Abaixo reproduzimos o discurso que levou à produção do artigo. Trata-se da reprodução do original, publicado num grupo de discussão sobre a cidade de Mogi das Cruzes:

“deixa eu dar um ponto de vista pois não conheço a cidade direito , não seria mais pratico este trem que vem de sp, parar antes da cidade e eliminar estas linhas que atravessam ela,travando o transito pois tem horas que o trem é a cada 10 minutos???, veja quanta economia pro municipio evitando de fazer viadutos, pontes e desapropriando comercio e residencias, usar o mesmo leito da ferrovia como uma grande avenida escoando o transito caotico do centro??”

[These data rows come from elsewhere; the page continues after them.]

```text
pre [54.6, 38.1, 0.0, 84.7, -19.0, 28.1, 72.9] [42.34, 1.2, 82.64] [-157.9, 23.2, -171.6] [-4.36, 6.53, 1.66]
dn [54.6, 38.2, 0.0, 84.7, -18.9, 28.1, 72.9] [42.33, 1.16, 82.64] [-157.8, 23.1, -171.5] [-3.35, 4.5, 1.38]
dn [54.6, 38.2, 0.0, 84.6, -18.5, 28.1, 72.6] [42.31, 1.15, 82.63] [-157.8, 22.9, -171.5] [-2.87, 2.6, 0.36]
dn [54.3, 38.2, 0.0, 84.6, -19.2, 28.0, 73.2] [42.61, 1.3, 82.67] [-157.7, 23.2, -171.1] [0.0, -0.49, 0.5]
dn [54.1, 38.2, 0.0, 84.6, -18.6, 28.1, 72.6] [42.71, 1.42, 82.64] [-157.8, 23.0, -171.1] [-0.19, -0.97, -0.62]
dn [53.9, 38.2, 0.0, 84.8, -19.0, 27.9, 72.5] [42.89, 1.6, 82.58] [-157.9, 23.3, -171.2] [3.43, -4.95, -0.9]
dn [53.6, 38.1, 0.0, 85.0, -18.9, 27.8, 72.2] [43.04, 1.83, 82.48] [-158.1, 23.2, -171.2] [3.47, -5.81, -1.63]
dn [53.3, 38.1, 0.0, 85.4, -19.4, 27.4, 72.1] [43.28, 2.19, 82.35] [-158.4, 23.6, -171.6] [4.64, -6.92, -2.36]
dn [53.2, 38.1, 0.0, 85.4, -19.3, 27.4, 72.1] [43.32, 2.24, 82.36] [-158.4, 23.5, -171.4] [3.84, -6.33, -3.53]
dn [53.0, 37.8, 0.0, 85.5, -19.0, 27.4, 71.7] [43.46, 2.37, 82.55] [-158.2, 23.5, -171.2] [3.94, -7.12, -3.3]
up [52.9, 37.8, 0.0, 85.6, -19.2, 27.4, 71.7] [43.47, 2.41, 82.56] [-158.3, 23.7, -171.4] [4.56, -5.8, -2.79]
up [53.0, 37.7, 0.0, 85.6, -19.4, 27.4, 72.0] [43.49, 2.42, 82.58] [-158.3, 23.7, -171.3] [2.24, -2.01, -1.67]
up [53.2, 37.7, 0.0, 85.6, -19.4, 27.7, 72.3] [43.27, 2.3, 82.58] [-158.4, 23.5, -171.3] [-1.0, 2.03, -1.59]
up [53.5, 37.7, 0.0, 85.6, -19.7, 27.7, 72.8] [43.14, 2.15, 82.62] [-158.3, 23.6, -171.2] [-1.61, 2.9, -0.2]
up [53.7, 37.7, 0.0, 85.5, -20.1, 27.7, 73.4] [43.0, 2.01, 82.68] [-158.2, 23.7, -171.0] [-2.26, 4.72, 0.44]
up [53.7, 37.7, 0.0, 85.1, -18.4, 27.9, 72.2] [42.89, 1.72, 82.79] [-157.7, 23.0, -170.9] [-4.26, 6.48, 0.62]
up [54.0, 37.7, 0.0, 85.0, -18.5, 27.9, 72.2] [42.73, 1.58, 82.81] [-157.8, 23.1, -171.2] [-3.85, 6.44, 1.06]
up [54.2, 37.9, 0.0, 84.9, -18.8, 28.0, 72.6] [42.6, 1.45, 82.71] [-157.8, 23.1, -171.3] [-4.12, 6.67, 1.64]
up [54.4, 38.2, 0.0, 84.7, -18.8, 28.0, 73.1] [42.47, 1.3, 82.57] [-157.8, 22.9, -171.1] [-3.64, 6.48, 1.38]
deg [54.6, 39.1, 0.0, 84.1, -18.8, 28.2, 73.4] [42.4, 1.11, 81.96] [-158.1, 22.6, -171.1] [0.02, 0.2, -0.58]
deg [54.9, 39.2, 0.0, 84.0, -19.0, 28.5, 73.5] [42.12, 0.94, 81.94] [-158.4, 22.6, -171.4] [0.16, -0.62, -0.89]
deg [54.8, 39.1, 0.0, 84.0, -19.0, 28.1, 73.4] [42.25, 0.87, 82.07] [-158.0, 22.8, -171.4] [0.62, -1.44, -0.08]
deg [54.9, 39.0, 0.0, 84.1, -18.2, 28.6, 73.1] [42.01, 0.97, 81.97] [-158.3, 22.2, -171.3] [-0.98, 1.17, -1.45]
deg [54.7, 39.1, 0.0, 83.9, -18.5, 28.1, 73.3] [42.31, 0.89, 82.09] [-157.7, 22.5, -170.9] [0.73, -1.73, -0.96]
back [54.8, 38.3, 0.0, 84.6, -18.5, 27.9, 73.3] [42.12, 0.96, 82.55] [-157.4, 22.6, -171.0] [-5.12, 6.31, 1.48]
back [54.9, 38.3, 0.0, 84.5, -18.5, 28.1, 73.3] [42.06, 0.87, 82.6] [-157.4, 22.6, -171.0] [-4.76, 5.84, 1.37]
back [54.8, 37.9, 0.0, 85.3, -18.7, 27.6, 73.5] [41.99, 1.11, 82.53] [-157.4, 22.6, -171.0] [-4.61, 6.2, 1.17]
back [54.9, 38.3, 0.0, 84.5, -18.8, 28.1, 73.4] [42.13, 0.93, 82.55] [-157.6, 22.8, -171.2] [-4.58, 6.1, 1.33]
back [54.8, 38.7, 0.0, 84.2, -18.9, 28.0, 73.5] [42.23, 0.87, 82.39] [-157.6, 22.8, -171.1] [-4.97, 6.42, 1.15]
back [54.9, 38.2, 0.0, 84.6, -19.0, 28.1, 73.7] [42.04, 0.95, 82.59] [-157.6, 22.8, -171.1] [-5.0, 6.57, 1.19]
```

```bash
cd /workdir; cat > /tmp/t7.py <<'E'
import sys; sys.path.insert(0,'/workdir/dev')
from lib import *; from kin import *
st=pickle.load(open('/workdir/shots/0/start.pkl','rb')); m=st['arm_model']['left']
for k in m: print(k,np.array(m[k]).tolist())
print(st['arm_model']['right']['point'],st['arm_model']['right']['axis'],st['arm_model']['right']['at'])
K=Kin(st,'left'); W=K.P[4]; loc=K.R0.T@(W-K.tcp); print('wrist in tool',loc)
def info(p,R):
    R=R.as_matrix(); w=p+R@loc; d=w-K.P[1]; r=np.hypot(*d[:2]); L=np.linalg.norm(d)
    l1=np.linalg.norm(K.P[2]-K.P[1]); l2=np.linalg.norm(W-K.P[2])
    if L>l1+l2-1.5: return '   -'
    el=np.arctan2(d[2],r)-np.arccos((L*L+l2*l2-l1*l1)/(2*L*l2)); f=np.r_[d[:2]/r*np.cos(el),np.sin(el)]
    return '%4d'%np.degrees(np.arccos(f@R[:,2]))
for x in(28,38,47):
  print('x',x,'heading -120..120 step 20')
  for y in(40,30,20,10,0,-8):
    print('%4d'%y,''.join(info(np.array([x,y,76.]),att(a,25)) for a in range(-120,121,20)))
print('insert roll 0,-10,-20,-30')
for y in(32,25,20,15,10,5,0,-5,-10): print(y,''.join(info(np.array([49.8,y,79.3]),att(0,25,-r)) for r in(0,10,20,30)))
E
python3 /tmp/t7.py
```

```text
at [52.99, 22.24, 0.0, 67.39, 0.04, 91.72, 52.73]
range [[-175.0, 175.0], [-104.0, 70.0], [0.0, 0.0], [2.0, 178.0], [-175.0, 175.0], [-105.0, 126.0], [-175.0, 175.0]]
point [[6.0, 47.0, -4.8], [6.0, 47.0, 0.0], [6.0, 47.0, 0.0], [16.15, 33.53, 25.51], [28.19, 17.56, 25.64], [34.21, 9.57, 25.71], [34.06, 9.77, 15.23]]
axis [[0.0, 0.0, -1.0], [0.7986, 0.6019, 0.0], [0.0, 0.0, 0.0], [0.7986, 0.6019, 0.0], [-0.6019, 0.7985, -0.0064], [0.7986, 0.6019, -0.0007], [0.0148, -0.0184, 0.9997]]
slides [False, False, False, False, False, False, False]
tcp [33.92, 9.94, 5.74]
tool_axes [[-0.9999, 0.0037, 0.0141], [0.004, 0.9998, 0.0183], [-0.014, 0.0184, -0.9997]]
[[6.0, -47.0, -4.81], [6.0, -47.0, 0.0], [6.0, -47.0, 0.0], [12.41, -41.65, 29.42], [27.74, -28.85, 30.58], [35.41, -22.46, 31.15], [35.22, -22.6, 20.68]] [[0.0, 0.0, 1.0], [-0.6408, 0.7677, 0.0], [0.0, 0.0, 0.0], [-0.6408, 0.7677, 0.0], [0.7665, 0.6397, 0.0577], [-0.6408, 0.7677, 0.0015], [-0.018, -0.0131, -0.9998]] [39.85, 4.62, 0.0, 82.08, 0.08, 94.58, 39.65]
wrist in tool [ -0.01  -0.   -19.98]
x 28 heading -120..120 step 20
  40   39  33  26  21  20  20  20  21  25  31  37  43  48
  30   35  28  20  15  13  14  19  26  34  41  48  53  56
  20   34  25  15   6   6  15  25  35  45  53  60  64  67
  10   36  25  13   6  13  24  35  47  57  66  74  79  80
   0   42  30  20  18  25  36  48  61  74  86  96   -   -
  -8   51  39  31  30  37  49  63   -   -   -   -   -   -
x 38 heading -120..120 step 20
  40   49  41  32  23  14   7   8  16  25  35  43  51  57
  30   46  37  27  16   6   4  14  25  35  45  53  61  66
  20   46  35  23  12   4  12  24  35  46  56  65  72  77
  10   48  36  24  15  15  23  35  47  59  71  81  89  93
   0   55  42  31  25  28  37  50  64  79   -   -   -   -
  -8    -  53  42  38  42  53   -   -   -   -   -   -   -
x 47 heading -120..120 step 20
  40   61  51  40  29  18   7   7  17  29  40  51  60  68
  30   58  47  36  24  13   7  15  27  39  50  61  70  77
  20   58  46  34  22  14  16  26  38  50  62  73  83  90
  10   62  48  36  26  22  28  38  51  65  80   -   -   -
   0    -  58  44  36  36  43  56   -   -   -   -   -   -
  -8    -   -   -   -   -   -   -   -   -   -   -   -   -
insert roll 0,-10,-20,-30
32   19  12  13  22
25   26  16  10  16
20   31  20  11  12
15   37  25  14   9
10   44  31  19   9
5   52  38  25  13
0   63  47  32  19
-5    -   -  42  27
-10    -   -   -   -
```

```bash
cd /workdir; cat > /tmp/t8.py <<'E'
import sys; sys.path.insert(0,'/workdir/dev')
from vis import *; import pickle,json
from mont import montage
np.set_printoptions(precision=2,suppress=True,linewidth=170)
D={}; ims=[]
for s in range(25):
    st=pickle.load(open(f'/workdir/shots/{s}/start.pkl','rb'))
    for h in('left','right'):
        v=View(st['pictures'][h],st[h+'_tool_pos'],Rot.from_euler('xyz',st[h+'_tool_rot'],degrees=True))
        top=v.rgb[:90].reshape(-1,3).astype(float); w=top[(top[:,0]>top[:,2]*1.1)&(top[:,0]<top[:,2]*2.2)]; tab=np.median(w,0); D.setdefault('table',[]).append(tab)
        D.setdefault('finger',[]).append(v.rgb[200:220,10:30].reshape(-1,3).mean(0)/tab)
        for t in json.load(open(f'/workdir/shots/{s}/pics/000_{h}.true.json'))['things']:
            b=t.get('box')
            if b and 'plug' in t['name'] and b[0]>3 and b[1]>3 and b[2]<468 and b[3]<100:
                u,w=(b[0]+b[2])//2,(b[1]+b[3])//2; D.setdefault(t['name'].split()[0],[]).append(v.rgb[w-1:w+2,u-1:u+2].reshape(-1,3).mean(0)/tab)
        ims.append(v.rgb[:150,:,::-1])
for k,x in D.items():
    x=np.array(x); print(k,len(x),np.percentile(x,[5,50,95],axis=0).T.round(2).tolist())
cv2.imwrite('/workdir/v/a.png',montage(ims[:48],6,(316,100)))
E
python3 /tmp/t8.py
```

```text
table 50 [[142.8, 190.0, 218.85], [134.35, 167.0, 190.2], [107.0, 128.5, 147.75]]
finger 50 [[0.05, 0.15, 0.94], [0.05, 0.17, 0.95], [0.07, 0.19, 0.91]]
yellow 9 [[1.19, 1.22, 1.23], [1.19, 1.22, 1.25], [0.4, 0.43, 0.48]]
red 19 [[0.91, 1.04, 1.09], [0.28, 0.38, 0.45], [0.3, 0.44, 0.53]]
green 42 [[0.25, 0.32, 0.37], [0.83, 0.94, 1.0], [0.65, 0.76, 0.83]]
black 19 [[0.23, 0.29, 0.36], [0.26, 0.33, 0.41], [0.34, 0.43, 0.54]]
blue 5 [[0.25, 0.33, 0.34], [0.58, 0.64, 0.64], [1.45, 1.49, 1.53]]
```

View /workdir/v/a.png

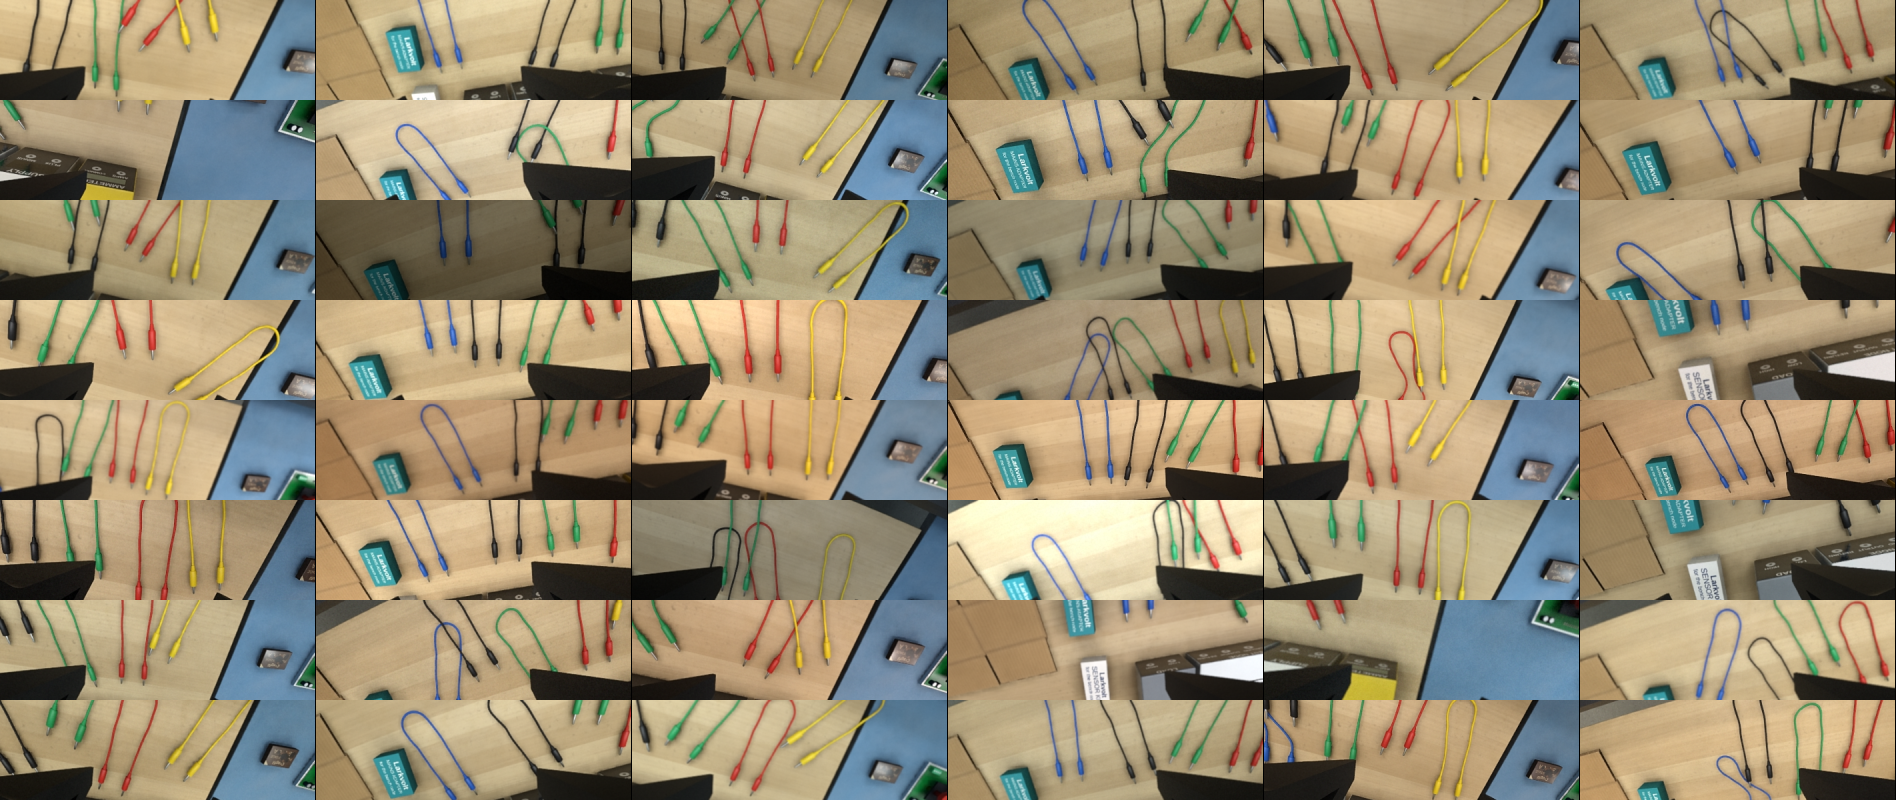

Vamos assumir que cada trem da Linha 11-Coral que circula no horário de vale com o intervalo mencionado, de 10 minutos, possa carregar 1,5 mil pessoas. É uma estimativa conservadora, que considera que cada carro do trem transporta exatamente 250 pessoas, sendo que a composição inteira é formada por seis carros no total. Pois bem, se a cada 10 minutos passa um trem e um trem carrega 1.500 pessoas, então em 60 minutos foram transportadas 15 mil pessoas, num só sentido da linha, no total, a oferta de lugares viabiliza transportar 30 mil pessoas em uma hora.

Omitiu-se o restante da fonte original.